Вновь собранные полки разместили на постой в крупных монастырях. Это вызвало недовольство духовных отцов. В знак протеста они босиком и в лохмотьях пришли в Алидзор и шумно протестовали перед дворцом Армянского Собрания. Мхитар приказал избить их и выгнать из города. Двух самых крикливых вардапетов лишили духовного сана. Отцы церкви приумолкли и стали покладистее…
Почти ежедневно из армянских и населенных армянами грузинских гаваров прибывали в Алидзор беженцы. Приходили не только ограбленные и до предела притесненные турецкими пашами крестьяне, но и лишившиеся своей власти мелики и тавады [75] .
75
Тавады — князья (груз.).
Мхитар встречал их с распростертыми объятиями и отправлял в отряд оружейника Врданеса. Часто он сам отводил беженцев во дворец Пхиндз-Артина и оставался там целыми днями. Это давало повод злословам говорить, будто Мхитар завел с красавицей женой Пхиндз-Артина любовные шашни.

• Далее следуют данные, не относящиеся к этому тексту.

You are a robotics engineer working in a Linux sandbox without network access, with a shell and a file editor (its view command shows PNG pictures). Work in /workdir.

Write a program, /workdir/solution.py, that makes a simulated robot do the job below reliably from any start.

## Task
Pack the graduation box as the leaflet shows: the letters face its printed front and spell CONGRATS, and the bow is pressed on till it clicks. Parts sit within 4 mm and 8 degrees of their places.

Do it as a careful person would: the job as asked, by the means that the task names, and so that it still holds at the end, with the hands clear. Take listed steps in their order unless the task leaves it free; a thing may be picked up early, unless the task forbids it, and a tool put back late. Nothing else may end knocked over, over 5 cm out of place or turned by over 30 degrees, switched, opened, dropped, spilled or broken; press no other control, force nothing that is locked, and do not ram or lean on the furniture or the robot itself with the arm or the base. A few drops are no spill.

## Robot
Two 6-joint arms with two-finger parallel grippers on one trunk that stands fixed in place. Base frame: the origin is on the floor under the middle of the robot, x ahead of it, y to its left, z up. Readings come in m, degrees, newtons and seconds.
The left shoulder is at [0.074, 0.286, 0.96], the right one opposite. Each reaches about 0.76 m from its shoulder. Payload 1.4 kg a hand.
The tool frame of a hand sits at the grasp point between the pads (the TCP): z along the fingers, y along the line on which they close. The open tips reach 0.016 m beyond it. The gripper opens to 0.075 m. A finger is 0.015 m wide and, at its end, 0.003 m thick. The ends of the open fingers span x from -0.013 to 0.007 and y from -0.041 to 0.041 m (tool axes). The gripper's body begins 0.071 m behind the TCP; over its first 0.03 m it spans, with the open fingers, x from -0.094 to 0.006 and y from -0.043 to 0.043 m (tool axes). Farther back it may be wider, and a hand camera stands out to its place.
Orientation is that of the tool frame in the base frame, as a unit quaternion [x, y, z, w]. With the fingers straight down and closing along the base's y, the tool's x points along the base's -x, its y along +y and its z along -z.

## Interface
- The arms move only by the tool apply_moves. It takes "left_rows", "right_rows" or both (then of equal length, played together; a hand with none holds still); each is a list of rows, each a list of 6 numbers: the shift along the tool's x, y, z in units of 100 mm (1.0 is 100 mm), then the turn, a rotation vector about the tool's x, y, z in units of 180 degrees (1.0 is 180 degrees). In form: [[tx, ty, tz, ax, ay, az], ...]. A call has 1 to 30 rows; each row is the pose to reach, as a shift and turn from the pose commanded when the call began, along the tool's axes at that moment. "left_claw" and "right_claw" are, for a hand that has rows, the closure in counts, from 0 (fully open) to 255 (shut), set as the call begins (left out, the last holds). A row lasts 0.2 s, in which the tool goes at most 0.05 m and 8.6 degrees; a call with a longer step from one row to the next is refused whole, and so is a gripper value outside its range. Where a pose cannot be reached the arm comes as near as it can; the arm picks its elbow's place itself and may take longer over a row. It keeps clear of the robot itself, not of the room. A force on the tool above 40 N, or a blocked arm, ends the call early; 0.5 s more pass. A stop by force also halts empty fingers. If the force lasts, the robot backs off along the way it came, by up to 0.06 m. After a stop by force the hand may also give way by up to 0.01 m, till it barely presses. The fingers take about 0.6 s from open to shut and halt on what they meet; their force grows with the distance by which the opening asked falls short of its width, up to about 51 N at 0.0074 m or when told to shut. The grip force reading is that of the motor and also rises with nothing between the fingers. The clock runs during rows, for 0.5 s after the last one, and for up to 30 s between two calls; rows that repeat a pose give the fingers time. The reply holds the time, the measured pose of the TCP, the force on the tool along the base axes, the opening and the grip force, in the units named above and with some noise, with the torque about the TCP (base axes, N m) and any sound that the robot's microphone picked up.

Как-то раз, когда Мхитар с почестями отвез к Пхиндз-Артину бежавших из Тифлиса трех армянских меликов и одного грузинского тавада, Вард-хатун сказала мужу:
— Спишь, что ли? Слышал, с какими людьми веселится Мхитар в доме Пхиндз-Артина?
— Какое мне до этого дело? — недовольно отмахнулся Тэр-Аветис. — Бездомные люди, дает им приют.
— Гм, — скрипнула зубами Вард, — «дает приют»… Раскрой глаза, наивный человек! Это князья, бежавшие из Тифлиса и Лори. Мхитар намерен оделить их деревнями и назначить военачальниками.
— Пусть назначает, — буркнул Тэр-Аветис.
— Он их назначит вместо тебя, вместо родовитых меликов, а вас будет держать как слуг. Знай это!
— Довольно! — крикнул Тэр-Аветис. — Всю душу мне вымотали, все жилы из меня вытянули. Хватит! Конец! Не хочу, нет!..
И, словно спасаясь от огня, выскочил из дома. Он невольно направил шаги к церкви. Впервые после тридцатилетнего перерыва у него появилось страстное желание помолиться в церкви.
Был час утреннего богослужения.
Церковь была полна верующими. Увидев Тэр-Аветиса, священники смутились, спутали псалмы. Тэр-Аветис зажег свечу, стал на колени перед алтарем и долго, под удивленными взорами всех, молился.
Он покинул церковь с чувством утери чего-то дорогого. Ему казалось, что от сердца отделяется, уходит сокровенное, что его когда-то светлый путь закрывается густым туманом.